The fellowship concentrates
on providing a small group of leaders with a two-year set of intensive
learning experiences about collaboration between entities such as government
agencies, social service agencies, academic medical centers, non-profit
corporations and community based organizations. These learning experiences
are set in two related contexts: (1) a cohort of learners who share
common learning experiences with one another, and (2) the individual
experiences of fellows
working in their own organizations.
The overall approach
is to foster a group learning process,
establish a network of colleagues and provide ongoing
support to improve bridge-building skills. The fellowship
provides multiple immersion seminars on core
areas of concentration including:
The
Health Partners Fellows
Class of 2000-2002 includes:
About
ICHLD
Valda Boyd Ford, MPH, MS, RN
Director of Community
& Multicultural Affairs
University of Nebraska Medical Center & Nebraska Health Systems
Omaha, Nebraska
In addition
to her position at the University of Nebraska, Valda serves as executive
director of The Center
for Human Diversity© and president of KIBICO Consulting. An internationally
acclaimed speaker
and lecturer on health promotion, entrepreneurship, and cultural diversity,
Valda has presented
at World Health Organization conferences, the Mayo Clinic, and at worldwide
venues including
Wales, Saudi Arabia, Poland, China, the Caribbean, and Denmark.
She has published
dozens of articles on health care and has developed videos and CD-ROM
teaching tools on the use of Web conferencing
and cultural competency in healthcare. She is currently authoring a
book on cultural competence and is the host and
executive producer of Valdas Place, a cable television show on
health and diversity issues. Valda recently developed The Center
for Human Diversity©, which offers an intensive, ten-month course
for health care professionals to develop cultural competency.
Valda has started
or expanded four health care businesses and a consulting firm. She has
received several honors and awards, is very
active in a number of professional and community organizations, and
has served on several task forces and work groups for the
state of Nebraska. Valda was health advisor to Senator Vargrave Richards
and currently serves on numerous boards and commissions
that address health care and health disparities.
Karen F. Buchi, MD
Associate
Professor of Pediatrics
University of Utah Health Sciences Center
Salt Lake City, Utah
Karen has been a
member of the department of pediatrics at the University of Utah since
1990. As a general pediatrician, she works with residents in providing
primary care to the most underserved children of Salt Lake County. She
supervises residents in outpatient and inpatient settings, lectures
on general pediatric issues, and serves as a local expert on issues
of the drug-exposed infant. As a researcher, she is active in monitoring
the prevalence of maternal substance use in Utah and is currently investigating
the effectiveness of a lay health educator program in a clinic serving
indigent patients. Currently she directs a primary care pediatric clinic
for the underserved, which also is a teaching and training site for
pediatric residents, medical students and allied health services students.
Karen also is active
in the community as the chair of the board of Holy Cross Ministries,
a community-based service organization that addresses needs of the indigent
Latino population and the elderly. She is a board member of Utah Children,
a child advocacy organization that is active at the state legislative
and policy level.
Saki Cabrera Strait, PhD
Director
of Evaluation & Research Perinatal Council
Oakland, California
Saki has led various
federally funded and local research projects and has developed, implemented
and evaluated community programs focused on education, vocation and
health among youth.
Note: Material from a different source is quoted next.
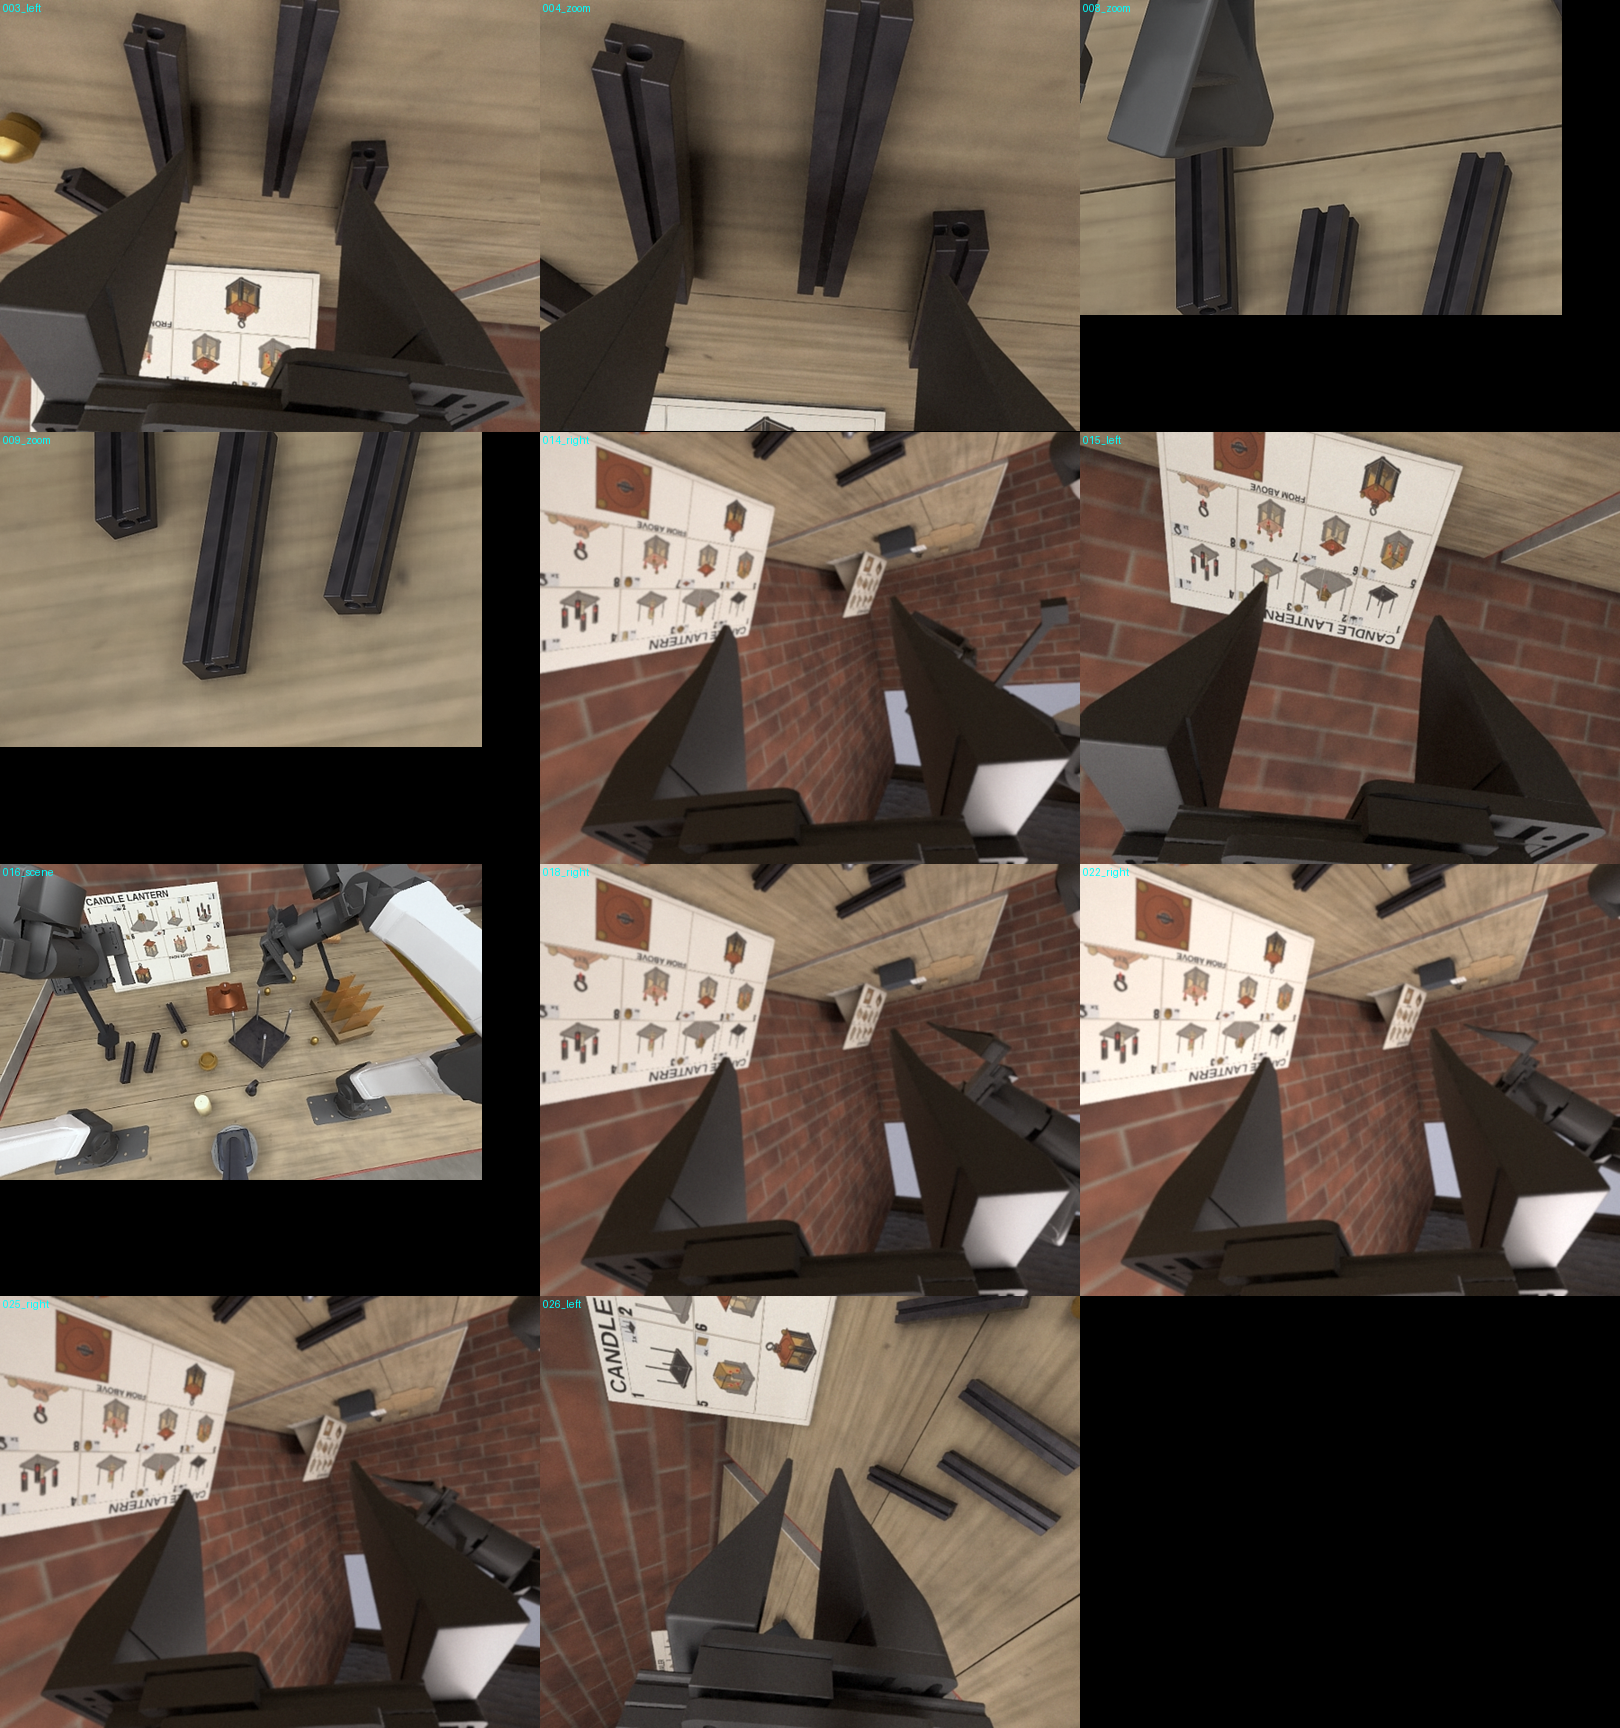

Her overall interests include evaluation research,
program development and implementation (focused on blending theory with
practice), grant writing and providing resources to disadvantaged communities.
She is especially
interested in assisting youth to realize their true worth and contributions
to the community.
A native of Bronx,
New York, Saki earned her doctorate and masters degrees at Claremont
Graduate University, with a concentration in applied social psychology
and evaluation research. She graduated summa cum laude at Iona College
with a bachelor of arts, with a double major in psychology and humanistic
communications. She is currently a member of the American Evaluation
Association, American Psychological Association, and American Public
Health Association. She has presented at various conferences and has
published on the topic of maladaptive behavior among Hispanic/Latino
youth. Saki serves on the Health Professions Education Foundation board
and tutors youth in the community.
Casey Dorman, PhD
Director
of Training
County of Orange, Health Care Agency
Professor
Alliant International University's California School of Professional
Psychology, Santa, Ana, California
Since 1992, Casey
has been working with the County of Orange and was appointed director
of training at the Health
Care Agency in 1997. He develops training programs and acts as a community
and university liaison,
with particular emphasis on early childhood mental health programs.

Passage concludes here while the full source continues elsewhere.